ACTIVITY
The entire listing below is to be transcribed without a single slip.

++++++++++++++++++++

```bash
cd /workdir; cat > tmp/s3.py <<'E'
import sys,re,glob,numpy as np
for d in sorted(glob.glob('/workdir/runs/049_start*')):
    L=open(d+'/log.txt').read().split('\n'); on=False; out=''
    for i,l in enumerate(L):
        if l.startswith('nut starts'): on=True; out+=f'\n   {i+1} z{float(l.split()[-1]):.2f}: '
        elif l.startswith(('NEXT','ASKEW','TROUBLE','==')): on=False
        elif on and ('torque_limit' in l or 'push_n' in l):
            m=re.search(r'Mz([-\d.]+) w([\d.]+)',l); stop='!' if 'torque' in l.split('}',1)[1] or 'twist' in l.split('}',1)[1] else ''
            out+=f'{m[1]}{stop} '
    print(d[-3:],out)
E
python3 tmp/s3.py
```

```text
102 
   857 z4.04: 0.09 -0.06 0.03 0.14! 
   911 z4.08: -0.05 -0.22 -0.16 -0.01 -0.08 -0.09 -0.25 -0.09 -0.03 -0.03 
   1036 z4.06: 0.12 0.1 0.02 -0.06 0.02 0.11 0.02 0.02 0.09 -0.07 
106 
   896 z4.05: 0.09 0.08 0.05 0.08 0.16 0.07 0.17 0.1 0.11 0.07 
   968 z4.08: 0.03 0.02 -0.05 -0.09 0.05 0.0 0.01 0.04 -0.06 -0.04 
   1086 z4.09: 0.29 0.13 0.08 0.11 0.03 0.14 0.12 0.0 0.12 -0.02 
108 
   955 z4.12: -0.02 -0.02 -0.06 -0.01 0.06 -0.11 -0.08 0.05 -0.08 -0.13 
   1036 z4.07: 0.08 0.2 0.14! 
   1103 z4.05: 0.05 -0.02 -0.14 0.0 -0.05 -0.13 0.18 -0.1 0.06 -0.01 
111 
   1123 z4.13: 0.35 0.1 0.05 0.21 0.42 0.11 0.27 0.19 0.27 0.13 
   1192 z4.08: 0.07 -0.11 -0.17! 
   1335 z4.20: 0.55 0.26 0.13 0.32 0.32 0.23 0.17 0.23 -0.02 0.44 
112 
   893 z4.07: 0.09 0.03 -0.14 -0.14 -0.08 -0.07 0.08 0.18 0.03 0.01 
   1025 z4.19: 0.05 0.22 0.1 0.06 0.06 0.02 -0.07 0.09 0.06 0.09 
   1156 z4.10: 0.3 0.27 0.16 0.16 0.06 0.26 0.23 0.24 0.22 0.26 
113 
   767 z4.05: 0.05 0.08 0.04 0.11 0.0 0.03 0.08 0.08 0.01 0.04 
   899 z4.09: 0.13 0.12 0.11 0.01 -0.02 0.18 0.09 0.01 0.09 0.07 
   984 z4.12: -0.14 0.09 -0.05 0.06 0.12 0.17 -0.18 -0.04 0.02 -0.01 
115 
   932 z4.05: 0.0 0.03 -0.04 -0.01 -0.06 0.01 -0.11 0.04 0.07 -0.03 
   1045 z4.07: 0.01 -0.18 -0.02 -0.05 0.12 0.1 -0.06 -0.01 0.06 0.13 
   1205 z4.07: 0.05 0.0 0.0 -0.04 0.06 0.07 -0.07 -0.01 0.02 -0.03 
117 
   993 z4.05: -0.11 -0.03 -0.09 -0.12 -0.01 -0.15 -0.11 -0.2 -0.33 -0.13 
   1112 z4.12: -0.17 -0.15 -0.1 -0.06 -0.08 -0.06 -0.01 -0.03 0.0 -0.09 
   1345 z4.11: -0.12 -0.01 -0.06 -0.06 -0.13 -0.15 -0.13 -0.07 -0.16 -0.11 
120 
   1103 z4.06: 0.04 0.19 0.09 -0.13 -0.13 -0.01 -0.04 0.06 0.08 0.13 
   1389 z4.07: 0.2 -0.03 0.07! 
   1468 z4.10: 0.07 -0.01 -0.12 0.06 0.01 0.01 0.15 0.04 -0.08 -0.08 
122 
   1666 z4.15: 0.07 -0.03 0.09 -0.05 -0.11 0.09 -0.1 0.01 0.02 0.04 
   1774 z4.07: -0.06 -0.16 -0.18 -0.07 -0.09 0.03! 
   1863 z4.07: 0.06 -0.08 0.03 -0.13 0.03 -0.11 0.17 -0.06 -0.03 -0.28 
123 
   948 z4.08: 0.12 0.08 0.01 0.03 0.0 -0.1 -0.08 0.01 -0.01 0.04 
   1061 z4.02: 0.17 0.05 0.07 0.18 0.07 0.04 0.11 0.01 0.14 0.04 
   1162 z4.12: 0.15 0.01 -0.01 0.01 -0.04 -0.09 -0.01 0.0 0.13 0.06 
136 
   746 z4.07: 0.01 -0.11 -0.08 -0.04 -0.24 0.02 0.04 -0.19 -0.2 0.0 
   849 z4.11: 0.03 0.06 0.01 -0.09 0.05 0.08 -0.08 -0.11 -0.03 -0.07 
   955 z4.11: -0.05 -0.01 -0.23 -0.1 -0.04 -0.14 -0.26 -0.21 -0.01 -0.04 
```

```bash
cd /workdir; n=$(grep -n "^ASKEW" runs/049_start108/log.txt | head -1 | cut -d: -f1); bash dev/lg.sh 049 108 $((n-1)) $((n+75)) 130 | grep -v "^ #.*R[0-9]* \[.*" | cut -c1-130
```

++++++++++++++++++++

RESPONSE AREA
```bash
cd /workdir; cat > tmp/s3.py <<'E'
import sys,re,glob,numpy as np
for d in sorted(glob.glob('/workdir/runs/049_start*')):
    L=open(d+'/log.txt').read().split('\n'); on=False; out=''
    for i,l in enumerate(L):
        if l.startswith('nut starts'): on=True; out+=f'\n   {i+1} z{float(l.split()[-1]):.2f}: '
        elif l.startswith(('NEXT','ASKEW','TROUBLE','==')): on=False
        elif on and ('torque_limit' in l or 'push_n' in l):
            m=re.search(r'Mz([-\d.]+) w([\d.]+)',l); stop='!' if 'torque' in l.split('}',1)[1] or 'twist' in l.split('}',1)[1] else ''
            out+=f'{m[1]}{stop} '
    print(d[-3:],out)
E
python3 tmp/s3.py
```

```text
102 
   857 z4.04: 0.09 -0.06 0.03 0.14! 
   911 z4.08: -0.05 -0.22 -0.16 -0.01 -0.08 -0.09 -0.25 -0.09 -0.03 -0.03 
   1036 z4.06: 0.12 0.1 0.02 -0.06 0.02 0.11 0.02 0.02 0.09 -0.07 
106 
   896 z4.05: 0.09 0.08 0.05 0.08 0.16 0.07 0.17 0.1 0.11 0.07 
   968 z4.08: 0.03 0.02 -0.05 -0.09 0.05 0.0 0.01 0.04 -0.06 -0.04 
   1086 z4.09: 0.29 0.13 0.08 0.11 0.03 0.14 0.12 0.0 0.12 -0.02 
108 
   955 z4.12: -0.02 -0.02 -0.06 -0.01 0.06 -0.11 -0.08 0.05 -0.08 -0.13 
   1036 z4.07: 0.08 0.2 0.14! 
   1103 z4.05: 0.05 -0.02 -0.14 0.0 -0.05 -0.13 0.18 -0.1 0.06 -0.01 
111 
   1123 z4.13: 0.35 0.1 0.05 0.21 0.42 0.11 0.27 0.19 0.27 0.13 
   1192 z4.08: 0.07 -0.11 -0.17! 
   1335 z4.20: 0.55 0.26 0.13 0.32 0.32 0.23 0.17 0.23 -0.02 0.44 
112 
   893 z4.07: 0.09 0.03 -0.14 -0.14 -0.08 -0.07 0.08 0.18 0.03 0.01 
   1025 z4.19: 0.05 0.22 0.1 0.06 0.06 0.02 -0.07 0.09 0.06 0.09 
   1156 z4.10: 0.3 0.27 0.16 0.16 0.06 0.26 0.23 0.24 0.22 0.26 
113 
   767 z4.05: 0.05 0.08 0.04 0.11 0.0 0.03 0.08 0.08 0.01 0.04 
   899 z4.09: 0.13 0.12 0.11 0.01 -0.02 0.18 0.09 0.01 0.09 0.07 
   984 z4.12: -0.14 0.09 -0.05 0.06 0.12 0.17 -0.18 -0.04 0.02 -0.01 
115 
   932 z4.05: 0.0 0.03 -0.04 -0.01 -0.06 0.01 -0.11 0.04 0.07 -0.03 
   1045 z4.07: 0.01 -0.18 -0.02 -0.05 0.12 0.1 -0.06 -0.01 0.06 0.13 
   1205 z4.07: 0.05 0.0 0.0 -0.04 0.06 0.07 -0.07 -0.01 0.02 -0.03 
117 
   993 z4.05: -0.11 -0.03 -0.09 -0.12 -0.01 -0.15 -0.11 -0.2 -0.33 -0.13 
   1112 z4.12: -0.17 -0.15 -0.1 -0.06 -0.08 -0.06 -0.01 -0.03 0.0 -0.09 
   1345 z4.11: -0.12 -0.01 -0.06 -0.06 -0.13 -0.15 -0.13 -0.07 -0.16 -0.11 
120 
   1103 z4.06: 0.04 0.19 0.09 -0.13 -0.13 -0.01 -0.04 0.06 0.08 0.13 
   1389 z4.07: 0.2 -0.03 0.07! 
   1468 z4.10: 0.07 -0.01 -0.12 0.06 0.01 0.01 0.15 0.04 -0.08 -0.08 
122 
   1666 z4.15: 0.07 -0.03 0.09 -0.05 -0.11 0.09 -0.1 0.01 0.02 0.04 
   1774 z4.07: -0.06 -0.16 -0.18 -0.07 -0.09 0.03! 
   1863 z4.07: 0.06 -0.08 0.03 -0.13 0.03 -0.11 0.17 -0.06 -0.03 -0.28 
123 
   948 z4.08: 0.12 0.08 0.01 0.03 0.0 -0.1 -0.08 0.01 -0.01 0.04 
   1061 z4.02: 0.17 0.05 0.07 0.18 0.07 0.04 0.11 0.01 0.14 0.04 
   1162 z4.12: 0.15 0.01 -0.01 0.01 -0.04 -0.09 -0.01 0.0 0.13 0.06 
136 
   746 z4.07: 0.01 -0.11 -0.08 -0.04 -0.24 0.02 0.04 -0.19 -0.2 0.0 
   849 z4.11: 0.03 0.06 0.01 -0.09 0.05 0.08 -0.08 -0.11 -0.03 -0.07 
   955 z4.11: -0.05 -0.01 -0.23 -0.1 -0.04 -0.14 -0.26 -0.21 -0.01 -0.04 
```

```bash
cd /workdir; n=$(grep -n "^ASKEW" runs/049_start108/log.txt | head -1 | cut -d: -f1); bash dev/lg.sh 049 108 $((n-1)) $((n+75)) 130 | grep -v "^ #.*R[0-9]* \[.*" | cut -c1-130
```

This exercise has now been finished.